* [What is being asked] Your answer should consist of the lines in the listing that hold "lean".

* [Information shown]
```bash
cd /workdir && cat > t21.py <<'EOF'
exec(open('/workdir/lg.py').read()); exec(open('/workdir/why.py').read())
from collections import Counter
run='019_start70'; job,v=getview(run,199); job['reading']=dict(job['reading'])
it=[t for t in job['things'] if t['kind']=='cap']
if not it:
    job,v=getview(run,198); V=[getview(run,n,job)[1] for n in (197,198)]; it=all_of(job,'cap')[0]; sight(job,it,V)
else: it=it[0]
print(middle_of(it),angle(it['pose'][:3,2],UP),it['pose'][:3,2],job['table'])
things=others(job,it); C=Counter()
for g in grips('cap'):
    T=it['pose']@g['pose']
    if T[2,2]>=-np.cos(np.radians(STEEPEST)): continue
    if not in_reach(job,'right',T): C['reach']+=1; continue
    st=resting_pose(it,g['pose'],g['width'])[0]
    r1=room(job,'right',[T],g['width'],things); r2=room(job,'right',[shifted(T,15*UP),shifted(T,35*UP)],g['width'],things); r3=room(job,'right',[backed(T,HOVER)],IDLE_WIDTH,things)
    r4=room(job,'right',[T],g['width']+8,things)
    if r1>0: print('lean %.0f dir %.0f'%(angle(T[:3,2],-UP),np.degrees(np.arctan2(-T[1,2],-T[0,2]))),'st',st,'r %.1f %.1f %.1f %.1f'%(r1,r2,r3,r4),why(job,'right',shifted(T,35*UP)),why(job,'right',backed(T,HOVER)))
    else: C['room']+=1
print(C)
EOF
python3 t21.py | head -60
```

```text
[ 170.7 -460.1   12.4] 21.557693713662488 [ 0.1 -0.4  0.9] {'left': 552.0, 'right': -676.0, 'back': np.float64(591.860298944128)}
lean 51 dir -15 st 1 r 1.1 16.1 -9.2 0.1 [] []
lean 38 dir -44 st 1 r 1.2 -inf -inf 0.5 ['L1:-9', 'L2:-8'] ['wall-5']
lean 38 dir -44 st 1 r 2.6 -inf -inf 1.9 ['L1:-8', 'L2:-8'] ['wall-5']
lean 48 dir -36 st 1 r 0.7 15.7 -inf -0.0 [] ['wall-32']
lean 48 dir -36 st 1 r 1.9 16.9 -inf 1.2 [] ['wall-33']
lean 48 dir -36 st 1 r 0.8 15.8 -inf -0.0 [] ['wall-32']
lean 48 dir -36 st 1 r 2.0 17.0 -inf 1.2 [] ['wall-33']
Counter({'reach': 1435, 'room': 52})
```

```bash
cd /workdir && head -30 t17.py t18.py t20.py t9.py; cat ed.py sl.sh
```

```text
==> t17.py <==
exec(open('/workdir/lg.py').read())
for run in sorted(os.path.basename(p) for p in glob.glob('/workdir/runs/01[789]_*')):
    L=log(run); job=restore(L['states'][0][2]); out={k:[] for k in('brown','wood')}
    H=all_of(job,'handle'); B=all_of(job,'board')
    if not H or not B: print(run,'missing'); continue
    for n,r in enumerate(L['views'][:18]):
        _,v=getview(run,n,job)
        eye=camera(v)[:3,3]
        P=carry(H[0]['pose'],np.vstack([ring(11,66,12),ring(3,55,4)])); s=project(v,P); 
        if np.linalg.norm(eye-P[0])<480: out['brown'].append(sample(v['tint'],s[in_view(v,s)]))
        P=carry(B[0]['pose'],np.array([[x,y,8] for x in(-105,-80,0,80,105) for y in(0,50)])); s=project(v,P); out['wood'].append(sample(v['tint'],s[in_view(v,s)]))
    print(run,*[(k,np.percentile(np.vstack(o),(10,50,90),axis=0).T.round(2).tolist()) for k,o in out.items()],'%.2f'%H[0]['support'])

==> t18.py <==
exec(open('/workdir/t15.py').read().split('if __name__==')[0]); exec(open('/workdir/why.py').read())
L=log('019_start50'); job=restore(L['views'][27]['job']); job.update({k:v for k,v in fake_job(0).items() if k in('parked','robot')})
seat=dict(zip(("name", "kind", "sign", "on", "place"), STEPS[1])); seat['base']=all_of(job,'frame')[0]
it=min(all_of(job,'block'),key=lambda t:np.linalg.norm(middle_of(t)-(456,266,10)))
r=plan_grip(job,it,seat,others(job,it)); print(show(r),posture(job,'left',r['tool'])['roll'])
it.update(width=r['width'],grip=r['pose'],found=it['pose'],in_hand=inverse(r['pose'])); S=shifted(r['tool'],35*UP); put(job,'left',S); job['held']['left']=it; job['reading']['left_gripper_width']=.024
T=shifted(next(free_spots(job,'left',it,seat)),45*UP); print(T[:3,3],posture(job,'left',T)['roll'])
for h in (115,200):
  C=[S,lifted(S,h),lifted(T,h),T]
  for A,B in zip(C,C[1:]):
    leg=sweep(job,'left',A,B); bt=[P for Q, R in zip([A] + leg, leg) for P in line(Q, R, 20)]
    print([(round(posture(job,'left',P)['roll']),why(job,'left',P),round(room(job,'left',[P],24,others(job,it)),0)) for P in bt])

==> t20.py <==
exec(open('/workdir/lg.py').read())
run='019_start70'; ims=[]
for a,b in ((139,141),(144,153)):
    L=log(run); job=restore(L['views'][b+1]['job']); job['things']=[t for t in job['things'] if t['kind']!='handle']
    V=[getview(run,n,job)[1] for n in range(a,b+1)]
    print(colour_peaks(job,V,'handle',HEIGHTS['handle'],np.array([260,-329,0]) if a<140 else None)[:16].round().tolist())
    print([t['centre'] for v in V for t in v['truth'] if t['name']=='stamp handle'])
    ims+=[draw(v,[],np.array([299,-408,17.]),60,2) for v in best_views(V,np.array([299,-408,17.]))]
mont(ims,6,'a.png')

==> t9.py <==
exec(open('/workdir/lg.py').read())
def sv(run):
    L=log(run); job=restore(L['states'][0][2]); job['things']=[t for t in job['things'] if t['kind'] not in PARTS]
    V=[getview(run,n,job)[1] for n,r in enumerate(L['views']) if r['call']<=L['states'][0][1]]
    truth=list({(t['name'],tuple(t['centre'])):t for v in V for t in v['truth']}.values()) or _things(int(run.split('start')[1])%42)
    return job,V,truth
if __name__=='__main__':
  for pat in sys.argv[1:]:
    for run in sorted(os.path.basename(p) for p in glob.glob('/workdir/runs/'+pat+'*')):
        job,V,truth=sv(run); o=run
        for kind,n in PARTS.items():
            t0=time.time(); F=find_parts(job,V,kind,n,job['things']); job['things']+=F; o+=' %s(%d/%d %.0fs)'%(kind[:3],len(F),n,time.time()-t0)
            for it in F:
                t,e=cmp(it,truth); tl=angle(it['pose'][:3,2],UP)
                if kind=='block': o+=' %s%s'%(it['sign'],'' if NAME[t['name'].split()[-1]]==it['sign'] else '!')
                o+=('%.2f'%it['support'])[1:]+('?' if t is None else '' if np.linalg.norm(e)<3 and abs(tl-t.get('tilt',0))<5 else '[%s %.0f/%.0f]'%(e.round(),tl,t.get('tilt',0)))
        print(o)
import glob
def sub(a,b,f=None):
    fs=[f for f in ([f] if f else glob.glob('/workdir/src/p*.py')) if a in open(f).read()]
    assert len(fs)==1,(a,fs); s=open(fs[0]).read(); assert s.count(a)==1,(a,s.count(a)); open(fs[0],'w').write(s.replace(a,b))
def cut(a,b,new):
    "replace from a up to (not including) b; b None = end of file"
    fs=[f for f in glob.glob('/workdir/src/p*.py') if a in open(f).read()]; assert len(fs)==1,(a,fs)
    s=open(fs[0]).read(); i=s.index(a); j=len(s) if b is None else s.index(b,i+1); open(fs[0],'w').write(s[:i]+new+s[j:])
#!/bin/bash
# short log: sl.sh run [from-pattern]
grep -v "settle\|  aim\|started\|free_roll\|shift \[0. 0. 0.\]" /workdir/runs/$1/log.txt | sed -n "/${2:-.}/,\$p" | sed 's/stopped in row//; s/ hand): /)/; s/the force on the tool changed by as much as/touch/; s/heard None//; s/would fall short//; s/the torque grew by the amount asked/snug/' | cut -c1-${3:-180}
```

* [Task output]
    if r1>0: print('lean %.0f dir %.0f'%(angle(T[:3,2],-UP),np.degrees(np.arctan2(-T[1,2],-T[0,2]))),'st',st,'r %.1f %.1f %.1f %.1f'%(r1,r2,r3,r4),why(job,'right',shifted(T,35*UP)),why(job,'right',backed(T,HOVER)))
lean 51 dir -15 st 1 r 1.1 16.1 -9.2 0.1 [] []
lean 38 dir -44 st 1 r 1.2 -inf -inf 0.5 ['L1:-9', 'L2:-8'] ['wall-5']
lean 38 dir -44 st 1 r 2.6 -inf -inf 1.9 ['L1:-8', 'L2:-8'] ['wall-5']
lean 48 dir -36 st 1 r 0.7 15.7 -inf -0.0 [] ['wall-32']
lean 48 dir -36 st 1 r 1.9 16.9 -inf 1.2 [] ['wall-33']
lean 48 dir -36 st 1 r 0.8 15.8 -inf -0.0 [] ['wall-32']
lean 48 dir -36 st 1 r 2.0 17.0 -inf 1.2 [] ['wall-33']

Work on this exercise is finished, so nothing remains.